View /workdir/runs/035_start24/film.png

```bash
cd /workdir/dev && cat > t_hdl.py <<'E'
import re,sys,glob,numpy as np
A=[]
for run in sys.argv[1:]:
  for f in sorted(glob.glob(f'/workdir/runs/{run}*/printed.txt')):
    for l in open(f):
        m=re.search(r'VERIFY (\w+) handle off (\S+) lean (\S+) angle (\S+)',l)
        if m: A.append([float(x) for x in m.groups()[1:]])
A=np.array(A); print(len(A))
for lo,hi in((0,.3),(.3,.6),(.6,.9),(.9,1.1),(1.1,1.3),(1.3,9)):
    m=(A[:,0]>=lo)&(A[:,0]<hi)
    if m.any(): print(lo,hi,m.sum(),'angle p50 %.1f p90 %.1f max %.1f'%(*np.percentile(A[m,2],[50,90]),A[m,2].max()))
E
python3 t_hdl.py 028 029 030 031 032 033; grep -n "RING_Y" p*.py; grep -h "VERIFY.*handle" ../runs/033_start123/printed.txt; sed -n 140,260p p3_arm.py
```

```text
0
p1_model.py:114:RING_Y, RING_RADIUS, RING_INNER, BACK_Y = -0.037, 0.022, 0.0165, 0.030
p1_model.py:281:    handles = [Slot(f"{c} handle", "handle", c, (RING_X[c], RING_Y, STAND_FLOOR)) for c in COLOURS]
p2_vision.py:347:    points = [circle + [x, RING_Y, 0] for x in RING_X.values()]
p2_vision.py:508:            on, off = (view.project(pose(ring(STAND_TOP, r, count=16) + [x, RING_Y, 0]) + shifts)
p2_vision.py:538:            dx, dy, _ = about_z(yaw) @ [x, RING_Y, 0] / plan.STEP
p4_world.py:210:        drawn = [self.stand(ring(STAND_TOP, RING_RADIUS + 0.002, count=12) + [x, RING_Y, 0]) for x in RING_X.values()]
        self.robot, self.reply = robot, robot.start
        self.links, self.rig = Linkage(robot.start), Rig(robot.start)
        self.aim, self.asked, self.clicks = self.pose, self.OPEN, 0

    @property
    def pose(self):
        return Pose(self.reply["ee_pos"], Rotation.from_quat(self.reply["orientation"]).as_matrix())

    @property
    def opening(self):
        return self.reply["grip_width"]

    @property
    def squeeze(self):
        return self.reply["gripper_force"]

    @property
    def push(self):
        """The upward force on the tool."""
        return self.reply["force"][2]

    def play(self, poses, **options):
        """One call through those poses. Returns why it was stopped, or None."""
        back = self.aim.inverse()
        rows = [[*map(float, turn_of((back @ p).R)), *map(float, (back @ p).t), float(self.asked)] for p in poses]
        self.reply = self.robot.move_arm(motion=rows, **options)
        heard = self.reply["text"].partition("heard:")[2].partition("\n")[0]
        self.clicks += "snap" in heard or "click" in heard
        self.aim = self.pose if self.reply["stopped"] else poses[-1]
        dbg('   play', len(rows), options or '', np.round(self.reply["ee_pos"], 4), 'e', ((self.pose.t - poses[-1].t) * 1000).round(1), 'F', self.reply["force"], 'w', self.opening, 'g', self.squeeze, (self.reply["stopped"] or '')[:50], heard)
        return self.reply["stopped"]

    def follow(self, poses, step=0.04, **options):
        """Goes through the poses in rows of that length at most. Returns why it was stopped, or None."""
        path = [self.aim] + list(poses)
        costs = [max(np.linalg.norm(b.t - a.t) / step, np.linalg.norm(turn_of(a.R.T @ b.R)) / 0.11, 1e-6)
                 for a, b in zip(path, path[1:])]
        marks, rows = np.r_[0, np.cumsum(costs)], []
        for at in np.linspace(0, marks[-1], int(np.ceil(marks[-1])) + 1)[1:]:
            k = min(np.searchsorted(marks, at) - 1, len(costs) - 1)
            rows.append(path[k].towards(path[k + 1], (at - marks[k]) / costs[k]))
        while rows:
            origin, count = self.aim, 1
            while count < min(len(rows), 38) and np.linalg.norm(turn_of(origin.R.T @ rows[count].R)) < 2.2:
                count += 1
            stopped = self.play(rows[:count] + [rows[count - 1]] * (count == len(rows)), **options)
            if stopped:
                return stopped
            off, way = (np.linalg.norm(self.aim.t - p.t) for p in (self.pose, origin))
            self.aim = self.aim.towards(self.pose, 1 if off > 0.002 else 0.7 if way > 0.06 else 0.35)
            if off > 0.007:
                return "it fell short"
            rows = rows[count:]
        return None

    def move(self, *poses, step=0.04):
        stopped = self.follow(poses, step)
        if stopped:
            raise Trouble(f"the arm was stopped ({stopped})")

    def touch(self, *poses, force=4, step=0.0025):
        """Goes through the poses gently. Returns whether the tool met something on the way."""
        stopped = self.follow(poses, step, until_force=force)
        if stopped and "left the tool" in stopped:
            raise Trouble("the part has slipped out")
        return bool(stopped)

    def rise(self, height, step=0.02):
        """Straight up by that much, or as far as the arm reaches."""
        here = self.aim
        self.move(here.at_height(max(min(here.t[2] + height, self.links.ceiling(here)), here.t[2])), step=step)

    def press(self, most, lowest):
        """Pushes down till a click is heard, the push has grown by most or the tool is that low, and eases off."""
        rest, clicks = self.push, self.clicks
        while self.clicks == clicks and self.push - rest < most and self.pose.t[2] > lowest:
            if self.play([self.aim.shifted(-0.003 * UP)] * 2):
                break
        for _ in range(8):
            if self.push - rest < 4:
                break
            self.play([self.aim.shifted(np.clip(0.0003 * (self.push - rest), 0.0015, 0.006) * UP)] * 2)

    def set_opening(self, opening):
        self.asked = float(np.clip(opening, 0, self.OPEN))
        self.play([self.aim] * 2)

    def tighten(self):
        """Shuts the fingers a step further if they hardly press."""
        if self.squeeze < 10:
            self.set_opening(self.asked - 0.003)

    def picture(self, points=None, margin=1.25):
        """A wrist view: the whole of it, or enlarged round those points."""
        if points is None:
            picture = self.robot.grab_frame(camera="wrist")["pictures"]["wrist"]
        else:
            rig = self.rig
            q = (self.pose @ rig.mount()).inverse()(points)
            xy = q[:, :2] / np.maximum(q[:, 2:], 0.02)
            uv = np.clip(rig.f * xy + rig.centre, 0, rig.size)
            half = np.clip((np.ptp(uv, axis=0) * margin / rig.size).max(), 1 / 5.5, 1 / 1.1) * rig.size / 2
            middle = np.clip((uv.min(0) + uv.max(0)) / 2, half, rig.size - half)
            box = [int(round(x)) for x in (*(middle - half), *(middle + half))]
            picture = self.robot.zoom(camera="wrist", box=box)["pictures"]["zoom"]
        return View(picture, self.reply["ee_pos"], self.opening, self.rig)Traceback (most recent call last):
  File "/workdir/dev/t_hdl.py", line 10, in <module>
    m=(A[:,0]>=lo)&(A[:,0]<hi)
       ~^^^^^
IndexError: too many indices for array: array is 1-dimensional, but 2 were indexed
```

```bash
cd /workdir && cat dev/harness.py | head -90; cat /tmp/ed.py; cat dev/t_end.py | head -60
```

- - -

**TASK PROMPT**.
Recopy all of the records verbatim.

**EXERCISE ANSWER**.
View /workdir/runs/035_start24/film.png

```bash
cd /workdir/dev && cat > t_hdl.py <<'E'
import re,sys,glob,numpy as np
A=[]
for run in sys.argv[1:]:
  for f in sorted(glob.glob(f'/workdir/runs/{run}*/printed.txt')):
    for l in open(f):
        m=re.search(r'VERIFY (\w+) handle off (\S+) lean (\S+) angle (\S+)',l)
        if m: A.append([float(x) for x in m.groups()[1:]])
A=np.array(A); print(len(A))
for lo,hi in((0,.3),(.3,.6),(.6,.9),(.9,1.1),(1.1,1.3),(1.3,9)):
    m=(A[:,0]>=lo)&(A[:,0]<hi)
    if m.any(): print(lo,hi,m.sum(),'angle p50 %.1f p90 %.1f max %.1f'%(*np.percentile(A[m,2],[50,90]),A[m,2].max()))
E
python3 t_hdl.py 028 029 030 031 032 033; grep -n "RING_Y" p*.py; grep -h "VERIFY.*handle" ../runs/033_start123/printed.txt; sed -n 140,260p p3_arm.py
```

```text
0
p1_model.py:114:RING_Y, RING_RADIUS, RING_INNER, BACK_Y = -0.037, 0.022, 0.0165, 0.030
p1_model.py:281:    handles = [Slot(f"{c} handle", "handle", c, (RING_X[c], RING_Y, STAND_FLOOR)) for c in COLOURS]
p2_vision.py:347:    points = [circle + [x, RING_Y, 0] for x in RING_X.values()]
p2_vision.py:508:            on, off = (view.project(pose(ring(STAND_TOP, r, count=16) + [x, RING_Y, 0]) + shifts)
p2_vision.py:538:            dx, dy, _ = about_z(yaw) @ [x, RING_Y, 0] / plan.STEP
p4_world.py:210:        drawn = [self.stand(ring(STAND_TOP, RING_RADIUS + 0.002, count=12) + [x, RING_Y, 0]) for x in RING_X.values()]
        self.robot, self.reply = robot, robot.start
        self.links, self.rig = Linkage(robot.start), Rig(robot.start)
        self.aim, self.asked, self.clicks = self.pose, self.OPEN, 0

    @property
    def pose(self):
        return Pose(self.reply["ee_pos"], Rotation.from_quat(self.reply["orientation"]).as_matrix())

    @property
    def opening(self):
        return self.reply["grip_width"]

    @property
    def squeeze(self):
        return self.reply["gripper_force"]

    @property
    def push(self):
        """The upward force on the tool."""
        return self.reply["force"][2]

    def play(self, poses, **options):
        """One call through those poses. Returns why it was stopped, or None."""
        back = self.aim.inverse()
        rows = [[*map(float, turn_of((back @ p).R)), *map(float, (back @ p).t), float(self.asked)] for p in poses]
        self.reply = self.robot.move_arm(motion=rows, **options)
        heard = self.reply["text"].partition("heard:")[2].partition("\n")[0]
        self.clicks += "snap" in heard or "click" in heard
        self.aim = self.pose if self.reply["stopped"] else poses[-1]
        dbg('   play', len(rows), options or '', np.round(self.reply["ee_pos"], 4), 'e', ((self.pose.t - poses[-1].t) * 1000).round(1), 'F', self.reply["force"], 'w', self.opening, 'g', self.squeeze, (self.reply["stopped"] or '')[:50], heard)
        return self.reply["stopped"]

    def follow(self, poses, step=0.04, **options):
        """Goes through the poses in rows of that length at most. Returns why it was stopped, or None."""
        path = [self.aim] + list(poses)
        costs = [max(np.linalg.norm(b.t - a.t) / step, np.linalg.norm(turn_of(a.R.T @ b.R)) / 0.11, 1e-6)
                 for a, b in zip(path, path[1:])]
        marks, rows = np.r_[0, np.cumsum(costs)], []
        for at in np.linspace(0, marks[-1], int(np.ceil(marks[-1])) + 1)[1:]:
            k = min(np.searchsorted(marks, at) - 1, len(costs) - 1)
            rows.append(path[k].towards(path[k + 1], (at - marks[k]) / costs[k]))
        while rows:
            origin, count = self.aim, 1
            while count < min(len(rows), 38) and np.linalg.norm(turn_of(origin.R.T @ rows[count].R)) < 2.2:
                count += 1
            stopped = self.play(rows[:count] + [rows[count - 1]] * (count == len(rows)), **options)
            if stopped:
                return stopped
            off, way = (np.linalg.norm(self.aim.t - p.t) for p in (self.pose, origin))
            self.aim = self.aim.towards(self.pose, 1 if off > 0.002 else 0.7 if way > 0.06 else 0.35)
            if off > 0.007:
                return "it fell short"
            rows = rows[count:]
        return None

    def move(self, *poses, step=0.04):
        stopped = self.follow(poses, step)
        if stopped:
            raise Trouble(f"the arm was stopped ({stopped})")

    def touch(self, *poses, force=4, step=0.0025):
        """Goes through the poses gently. Returns whether the tool met something on the way."""
        stopped = self.follow(poses, step, until_force=force)
        if stopped and "left the tool" in stopped:
            raise Trouble("the part has slipped out")
        return bool(stopped)

    def rise(self, height, step=0.02):
        """Straight up by that much, or as far as the arm reaches."""
        here = self.aim
        self.move(here.at_height(max(min(here.t[2] + height, self.links.ceiling(here)), here.t[2])), step=step)

    def press(self, most, lowest):
        """Pushes down till a click is heard, the push has grown by most or the tool is that low, and eases off."""
        rest, clicks = self.push, self.clicks
        while self.clicks == clicks and self.push - rest < most and self.pose.t[2] > lowest:
            if self.play([self.aim.shifted(-0.003 * UP)] * 2):
                break
        for _ in range(8):
            if self.push - rest < 4:
                break
            self.play([self.aim.shifted(np.clip(0.0003 * (self.push - rest), 0.0015, 0.006) * UP)] * 2)

    def set_opening(self, opening):
        self.asked = float(np.clip(opening, 0, self.OPEN))
        self.play([self.aim] * 2)

    def tighten(self):
        """Shuts the fingers a step further if they hardly press."""
        if self.squeeze < 10:
            self.set_opening(self.asked - 0.003)

    def picture(self, points=None, margin=1.25):
        """A wrist view: the whole of it, or enlarged round those points."""
        if points is None:
            picture = self.robot.grab_frame(camera="wrist")["pictures"]["wrist"]
        else:
            rig = self.rig
            q = (self.pose @ rig.mount()).inverse()(points)
            xy = q[:, :2] / np.maximum(q[:, 2:], 0.02)
            uv = np.clip(rig.f * xy + rig.centre, 0, rig.size)
            half = np.clip((np.ptp(uv, axis=0) * margin / rig.size).max(), 1 / 5.5, 1 / 1.1) * rig.size / 2
            middle = np.clip((uv.min(0) + uv.max(0)) / 2, half, rig.size - half)
            box = [int(round(x)) for x in (*(middle - half), *(middle + half))]
            picture = self.robot.zoom(camera="wrist", box=box)["pictures"]["zoom"]
        return View(picture, self.reply["ee_pos"], self.opening, self.rig)Traceback (most recent call last):
  File "/workdir/dev/t_hdl.py", line 10, in <module>
    m=(A[:,0]>=lo)&(A[:,0]<hi)
       ~^^^^^
IndexError: too many indices for array: array is 1-dimensional, but 2 were indexed
```

```bash
cd /workdir && cat dev/harness.py | head -90; cat /tmp/ed.py; cat dev/t_end.py | head -60
```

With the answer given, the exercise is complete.